Tetapi juga harus memahami realitasnya.
Oleh karenanya, NU selalu mengundang ahli untuk memberikan pemahaman realitas persoalan.
"Nanti jika yang dibahas itu tentang makanan, kita mengundang juga para expert di bidangnya," ujarnya.
Ia lalu mencontohkan dalam memutuskan hukum kepiting, misalnya, NU mengundang guru besar Institut Pertanian Bogor (IPB) yang ahli dalam bidang kepiting.
Menurutnya, kepiting itu hewan air karena tidak mampu hidup di darat lebih dari 15 hari.
Sebagai diketahui, sebelumnya, para ulama menganggap kepiting itu hidup di dua alam sehingga haram.
"Kita tentu harus ngerti waqi (realitas).
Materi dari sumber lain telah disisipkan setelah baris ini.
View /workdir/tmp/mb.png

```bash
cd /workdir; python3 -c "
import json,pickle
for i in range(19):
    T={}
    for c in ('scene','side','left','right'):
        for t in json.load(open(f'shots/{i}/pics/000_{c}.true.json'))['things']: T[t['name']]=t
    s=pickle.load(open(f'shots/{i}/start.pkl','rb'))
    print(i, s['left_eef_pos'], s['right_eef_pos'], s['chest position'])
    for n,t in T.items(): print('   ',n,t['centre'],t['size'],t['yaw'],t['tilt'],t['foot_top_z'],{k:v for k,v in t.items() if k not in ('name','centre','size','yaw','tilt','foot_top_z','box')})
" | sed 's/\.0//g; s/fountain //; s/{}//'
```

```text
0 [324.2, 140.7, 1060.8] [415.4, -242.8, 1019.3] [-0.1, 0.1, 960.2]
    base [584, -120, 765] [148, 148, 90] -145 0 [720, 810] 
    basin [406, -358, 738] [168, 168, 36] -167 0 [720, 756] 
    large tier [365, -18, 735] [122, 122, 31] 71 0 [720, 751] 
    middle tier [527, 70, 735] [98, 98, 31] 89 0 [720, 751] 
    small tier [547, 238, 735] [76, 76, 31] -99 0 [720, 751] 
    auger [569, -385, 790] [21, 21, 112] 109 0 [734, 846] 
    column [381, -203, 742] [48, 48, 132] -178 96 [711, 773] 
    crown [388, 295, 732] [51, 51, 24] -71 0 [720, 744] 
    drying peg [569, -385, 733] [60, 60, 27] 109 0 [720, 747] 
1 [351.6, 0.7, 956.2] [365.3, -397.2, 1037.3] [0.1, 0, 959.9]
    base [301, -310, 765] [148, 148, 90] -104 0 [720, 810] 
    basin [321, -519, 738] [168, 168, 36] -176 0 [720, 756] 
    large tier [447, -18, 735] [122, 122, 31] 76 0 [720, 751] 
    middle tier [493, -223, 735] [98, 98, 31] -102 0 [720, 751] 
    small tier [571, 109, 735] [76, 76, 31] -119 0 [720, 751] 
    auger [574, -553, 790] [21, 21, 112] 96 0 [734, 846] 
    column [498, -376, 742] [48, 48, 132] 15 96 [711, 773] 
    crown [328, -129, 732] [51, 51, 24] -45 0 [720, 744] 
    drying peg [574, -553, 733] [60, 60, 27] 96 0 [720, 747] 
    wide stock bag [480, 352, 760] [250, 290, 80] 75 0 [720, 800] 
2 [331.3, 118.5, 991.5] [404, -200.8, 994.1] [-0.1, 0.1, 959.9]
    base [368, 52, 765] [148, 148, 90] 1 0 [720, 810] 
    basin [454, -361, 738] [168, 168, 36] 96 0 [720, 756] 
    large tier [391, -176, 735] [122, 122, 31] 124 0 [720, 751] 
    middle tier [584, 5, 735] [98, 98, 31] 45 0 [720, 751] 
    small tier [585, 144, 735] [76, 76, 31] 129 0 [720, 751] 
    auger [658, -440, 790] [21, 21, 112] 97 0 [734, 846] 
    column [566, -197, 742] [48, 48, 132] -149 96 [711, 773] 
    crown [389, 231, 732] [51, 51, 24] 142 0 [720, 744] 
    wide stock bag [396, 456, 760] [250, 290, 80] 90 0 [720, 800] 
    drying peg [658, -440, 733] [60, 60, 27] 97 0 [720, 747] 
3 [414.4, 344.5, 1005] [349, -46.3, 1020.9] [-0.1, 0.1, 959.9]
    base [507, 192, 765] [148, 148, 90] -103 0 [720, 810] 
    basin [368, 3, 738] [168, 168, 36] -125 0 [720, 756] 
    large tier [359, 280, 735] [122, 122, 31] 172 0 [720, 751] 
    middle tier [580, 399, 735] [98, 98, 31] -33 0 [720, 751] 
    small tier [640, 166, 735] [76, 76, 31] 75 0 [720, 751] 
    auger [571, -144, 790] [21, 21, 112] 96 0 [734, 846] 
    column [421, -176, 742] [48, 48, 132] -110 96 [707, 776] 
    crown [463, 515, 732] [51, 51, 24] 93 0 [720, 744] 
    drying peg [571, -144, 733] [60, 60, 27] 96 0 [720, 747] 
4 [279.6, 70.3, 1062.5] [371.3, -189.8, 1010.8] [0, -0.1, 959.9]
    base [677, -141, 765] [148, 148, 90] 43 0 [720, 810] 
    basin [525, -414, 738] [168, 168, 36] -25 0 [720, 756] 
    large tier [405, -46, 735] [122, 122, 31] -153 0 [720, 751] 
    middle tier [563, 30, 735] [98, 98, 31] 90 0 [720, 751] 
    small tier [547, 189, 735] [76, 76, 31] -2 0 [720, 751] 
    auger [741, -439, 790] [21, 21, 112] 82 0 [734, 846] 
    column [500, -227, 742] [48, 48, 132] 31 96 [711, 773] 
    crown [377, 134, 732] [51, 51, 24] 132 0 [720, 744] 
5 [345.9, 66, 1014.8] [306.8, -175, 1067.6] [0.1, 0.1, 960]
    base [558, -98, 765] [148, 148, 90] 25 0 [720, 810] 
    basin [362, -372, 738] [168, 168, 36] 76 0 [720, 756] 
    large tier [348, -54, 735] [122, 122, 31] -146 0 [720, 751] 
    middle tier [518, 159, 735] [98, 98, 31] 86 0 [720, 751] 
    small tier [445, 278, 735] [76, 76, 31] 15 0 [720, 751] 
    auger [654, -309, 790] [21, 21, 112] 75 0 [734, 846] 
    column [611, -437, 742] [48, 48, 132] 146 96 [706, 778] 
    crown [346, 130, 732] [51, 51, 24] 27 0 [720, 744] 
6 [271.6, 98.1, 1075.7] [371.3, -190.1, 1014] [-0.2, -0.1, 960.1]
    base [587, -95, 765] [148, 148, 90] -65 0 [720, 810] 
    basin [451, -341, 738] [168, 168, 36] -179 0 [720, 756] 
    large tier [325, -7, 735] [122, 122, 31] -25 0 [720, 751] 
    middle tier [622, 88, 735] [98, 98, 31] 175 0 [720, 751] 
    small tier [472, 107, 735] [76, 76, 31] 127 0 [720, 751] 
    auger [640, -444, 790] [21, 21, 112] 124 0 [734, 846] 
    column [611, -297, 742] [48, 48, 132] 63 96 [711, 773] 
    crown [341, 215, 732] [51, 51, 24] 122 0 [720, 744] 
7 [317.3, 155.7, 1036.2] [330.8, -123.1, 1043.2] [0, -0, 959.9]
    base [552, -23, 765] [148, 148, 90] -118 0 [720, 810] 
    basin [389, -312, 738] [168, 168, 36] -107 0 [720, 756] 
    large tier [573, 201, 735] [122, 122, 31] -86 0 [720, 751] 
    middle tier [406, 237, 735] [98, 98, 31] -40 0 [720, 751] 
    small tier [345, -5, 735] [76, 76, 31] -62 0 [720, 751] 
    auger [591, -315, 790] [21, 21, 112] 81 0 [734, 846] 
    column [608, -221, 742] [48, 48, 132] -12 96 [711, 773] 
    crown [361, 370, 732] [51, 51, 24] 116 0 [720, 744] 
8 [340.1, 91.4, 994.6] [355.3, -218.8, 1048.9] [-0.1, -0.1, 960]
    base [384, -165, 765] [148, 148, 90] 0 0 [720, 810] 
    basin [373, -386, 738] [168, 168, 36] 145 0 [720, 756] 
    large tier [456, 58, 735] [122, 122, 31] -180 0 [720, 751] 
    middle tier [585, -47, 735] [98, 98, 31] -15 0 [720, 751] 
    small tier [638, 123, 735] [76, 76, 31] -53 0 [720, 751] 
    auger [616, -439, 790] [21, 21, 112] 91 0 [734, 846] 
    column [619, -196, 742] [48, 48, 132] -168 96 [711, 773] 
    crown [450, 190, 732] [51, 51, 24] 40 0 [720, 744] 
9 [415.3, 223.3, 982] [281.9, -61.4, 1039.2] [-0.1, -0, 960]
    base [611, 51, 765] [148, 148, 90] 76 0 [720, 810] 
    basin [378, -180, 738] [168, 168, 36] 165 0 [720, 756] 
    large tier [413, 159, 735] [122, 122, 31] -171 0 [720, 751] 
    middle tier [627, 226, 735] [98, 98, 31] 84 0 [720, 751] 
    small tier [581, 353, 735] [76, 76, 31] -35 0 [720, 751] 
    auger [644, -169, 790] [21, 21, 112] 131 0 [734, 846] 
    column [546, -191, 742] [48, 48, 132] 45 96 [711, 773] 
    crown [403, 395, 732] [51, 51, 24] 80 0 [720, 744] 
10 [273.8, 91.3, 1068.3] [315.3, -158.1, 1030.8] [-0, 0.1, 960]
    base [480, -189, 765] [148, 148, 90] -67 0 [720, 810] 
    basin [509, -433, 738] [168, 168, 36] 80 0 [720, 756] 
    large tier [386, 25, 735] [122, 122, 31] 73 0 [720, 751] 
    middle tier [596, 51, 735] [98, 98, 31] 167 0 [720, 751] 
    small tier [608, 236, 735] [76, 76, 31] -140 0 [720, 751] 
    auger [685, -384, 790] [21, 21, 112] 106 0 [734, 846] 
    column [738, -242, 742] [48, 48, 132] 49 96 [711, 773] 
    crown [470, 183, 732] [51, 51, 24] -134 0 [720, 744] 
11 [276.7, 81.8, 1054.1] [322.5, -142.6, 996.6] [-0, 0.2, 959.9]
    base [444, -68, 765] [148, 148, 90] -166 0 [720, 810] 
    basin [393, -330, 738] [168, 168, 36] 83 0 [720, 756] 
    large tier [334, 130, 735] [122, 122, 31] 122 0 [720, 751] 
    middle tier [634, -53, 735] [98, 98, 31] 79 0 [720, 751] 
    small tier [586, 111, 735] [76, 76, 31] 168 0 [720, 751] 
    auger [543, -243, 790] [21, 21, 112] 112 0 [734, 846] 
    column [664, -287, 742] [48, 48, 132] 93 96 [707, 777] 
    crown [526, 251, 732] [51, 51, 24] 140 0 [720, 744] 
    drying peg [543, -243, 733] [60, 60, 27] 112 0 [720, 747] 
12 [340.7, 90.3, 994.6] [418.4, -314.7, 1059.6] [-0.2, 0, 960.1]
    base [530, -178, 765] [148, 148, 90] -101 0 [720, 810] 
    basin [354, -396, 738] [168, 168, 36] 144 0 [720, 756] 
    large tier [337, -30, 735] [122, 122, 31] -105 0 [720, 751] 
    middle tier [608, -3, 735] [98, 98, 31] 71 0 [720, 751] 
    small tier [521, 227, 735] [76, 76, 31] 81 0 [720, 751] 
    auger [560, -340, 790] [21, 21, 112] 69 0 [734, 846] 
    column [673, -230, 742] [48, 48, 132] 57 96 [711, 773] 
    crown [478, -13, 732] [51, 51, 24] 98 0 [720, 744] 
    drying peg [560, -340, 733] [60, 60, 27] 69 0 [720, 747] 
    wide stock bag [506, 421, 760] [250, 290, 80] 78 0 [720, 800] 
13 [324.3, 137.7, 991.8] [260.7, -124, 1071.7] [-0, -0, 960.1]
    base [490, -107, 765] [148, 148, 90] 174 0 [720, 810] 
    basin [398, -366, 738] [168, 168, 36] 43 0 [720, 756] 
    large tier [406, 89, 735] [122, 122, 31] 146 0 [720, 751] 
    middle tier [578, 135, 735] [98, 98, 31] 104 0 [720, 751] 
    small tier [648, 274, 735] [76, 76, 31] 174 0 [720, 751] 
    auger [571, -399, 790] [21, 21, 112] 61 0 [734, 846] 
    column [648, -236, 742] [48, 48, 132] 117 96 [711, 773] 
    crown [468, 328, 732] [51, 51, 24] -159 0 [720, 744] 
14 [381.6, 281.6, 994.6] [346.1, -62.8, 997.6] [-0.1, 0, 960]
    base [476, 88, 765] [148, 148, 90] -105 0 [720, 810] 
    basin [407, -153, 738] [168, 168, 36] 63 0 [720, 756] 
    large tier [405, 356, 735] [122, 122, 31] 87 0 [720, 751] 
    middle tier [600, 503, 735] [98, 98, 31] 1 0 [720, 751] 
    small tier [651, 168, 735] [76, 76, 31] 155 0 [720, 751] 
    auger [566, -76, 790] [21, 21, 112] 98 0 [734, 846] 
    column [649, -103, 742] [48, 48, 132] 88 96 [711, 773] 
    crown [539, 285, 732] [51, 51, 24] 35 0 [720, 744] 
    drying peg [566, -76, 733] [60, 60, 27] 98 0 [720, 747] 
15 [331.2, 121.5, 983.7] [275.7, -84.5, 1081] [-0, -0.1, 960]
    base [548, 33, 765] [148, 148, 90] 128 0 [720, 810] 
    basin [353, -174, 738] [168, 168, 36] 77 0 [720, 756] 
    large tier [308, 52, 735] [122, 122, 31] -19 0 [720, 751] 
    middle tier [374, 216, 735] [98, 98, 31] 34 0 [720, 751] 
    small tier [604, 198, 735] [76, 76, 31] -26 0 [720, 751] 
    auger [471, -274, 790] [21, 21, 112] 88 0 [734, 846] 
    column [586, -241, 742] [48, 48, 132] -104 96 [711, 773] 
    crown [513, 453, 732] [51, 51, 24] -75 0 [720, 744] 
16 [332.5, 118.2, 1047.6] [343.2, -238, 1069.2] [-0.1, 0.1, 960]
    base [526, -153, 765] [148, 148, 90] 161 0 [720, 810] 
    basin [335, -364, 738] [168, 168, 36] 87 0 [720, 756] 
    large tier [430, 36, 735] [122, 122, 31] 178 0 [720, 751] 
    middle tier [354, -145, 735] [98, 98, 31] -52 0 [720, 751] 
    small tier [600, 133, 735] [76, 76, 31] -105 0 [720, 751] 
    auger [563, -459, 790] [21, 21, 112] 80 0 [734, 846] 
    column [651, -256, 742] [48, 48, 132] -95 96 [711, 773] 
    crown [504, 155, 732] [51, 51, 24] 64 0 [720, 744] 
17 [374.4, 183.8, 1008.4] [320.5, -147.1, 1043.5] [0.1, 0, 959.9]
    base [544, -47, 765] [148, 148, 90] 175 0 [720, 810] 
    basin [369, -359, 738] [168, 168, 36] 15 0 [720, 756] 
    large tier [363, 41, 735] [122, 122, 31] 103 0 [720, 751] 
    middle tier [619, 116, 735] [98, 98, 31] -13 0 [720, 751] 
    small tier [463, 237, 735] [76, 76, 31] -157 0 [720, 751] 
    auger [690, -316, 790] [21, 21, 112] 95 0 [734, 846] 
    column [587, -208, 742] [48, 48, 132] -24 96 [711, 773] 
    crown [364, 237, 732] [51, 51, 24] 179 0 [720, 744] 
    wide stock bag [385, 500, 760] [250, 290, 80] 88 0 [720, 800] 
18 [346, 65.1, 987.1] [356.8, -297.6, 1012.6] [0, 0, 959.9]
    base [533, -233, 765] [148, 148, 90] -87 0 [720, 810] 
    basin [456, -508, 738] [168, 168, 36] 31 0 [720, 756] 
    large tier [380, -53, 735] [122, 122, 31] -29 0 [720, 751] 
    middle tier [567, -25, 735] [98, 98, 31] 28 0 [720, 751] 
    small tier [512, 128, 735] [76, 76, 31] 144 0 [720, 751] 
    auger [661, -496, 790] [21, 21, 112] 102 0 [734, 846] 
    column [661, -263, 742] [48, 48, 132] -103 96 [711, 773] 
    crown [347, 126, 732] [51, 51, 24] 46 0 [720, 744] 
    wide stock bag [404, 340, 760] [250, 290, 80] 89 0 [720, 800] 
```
Kita cuma baca kitab yang bilang haram," ujar kiai asal Banten itu.
Ia juga menegaskan bahwa kondisi sosial selalu berubah seiring perkembangan zaman.
Sebab, menurutnya mengutip ulama, 90 persen dalam penetapan fiqih adalah didasarkan pada realitasnya.
Kiai Zulfa lantas mencontohkan sejumlah tokoh yang menerapkan nash dan realitas dalam memutuskan suatu persoalan.
Rasulullah saw, misalnya, yang pada akhirnya memberikan kurma untuk orang yang batal puasa karena melakukan hubungan badan dengan istrinya di siang hari.
Sebab, kata Kiai Zulfa, Nabi SAW melihat realitas orang tersebut yang mengaku tidak sanggup memerdekakan budak, berpuasa 60 hari berturut-turut, membagikan makanan kepada 60 orang miskin.
Bahkan, ketika Nabi SAW memberikan kurma itu untuk dibagikan kepada masyarakat miskin, ia menjawab bahwa dia orang paling miskin.
"Nabi itu fahmul waqi (memahami realitas)," kata penulis kitab Al-Fatwa wa Ma La Yanbaghi li al-Mutafaqqih Jahluhu itu.
Selain Nabi Muhammad, Kiai Zulfa juga menyebut Siti Aisyah RA sebagai sosok yang menerapkan nash dan realitas dalam memutuskan sebuah hukum.
Lalu ada juga Abu Bakar Ash-Shiddiq, Umar bin Khattab, Utsman bin Affan, dan Ali bin Abi Thalib sebagai sosok-sosok yang mengkombinasikan antara realitas dan nash dalam menetapkan hukum.
Hal ini disampaikan Kiai Zulfa saat membuka Seminar Sistem Istinbath Hukum Islam dan Bahtsul Masail, Ahad (11/8/2024) di Hotel Grand Nanggroe, Banda Aceh.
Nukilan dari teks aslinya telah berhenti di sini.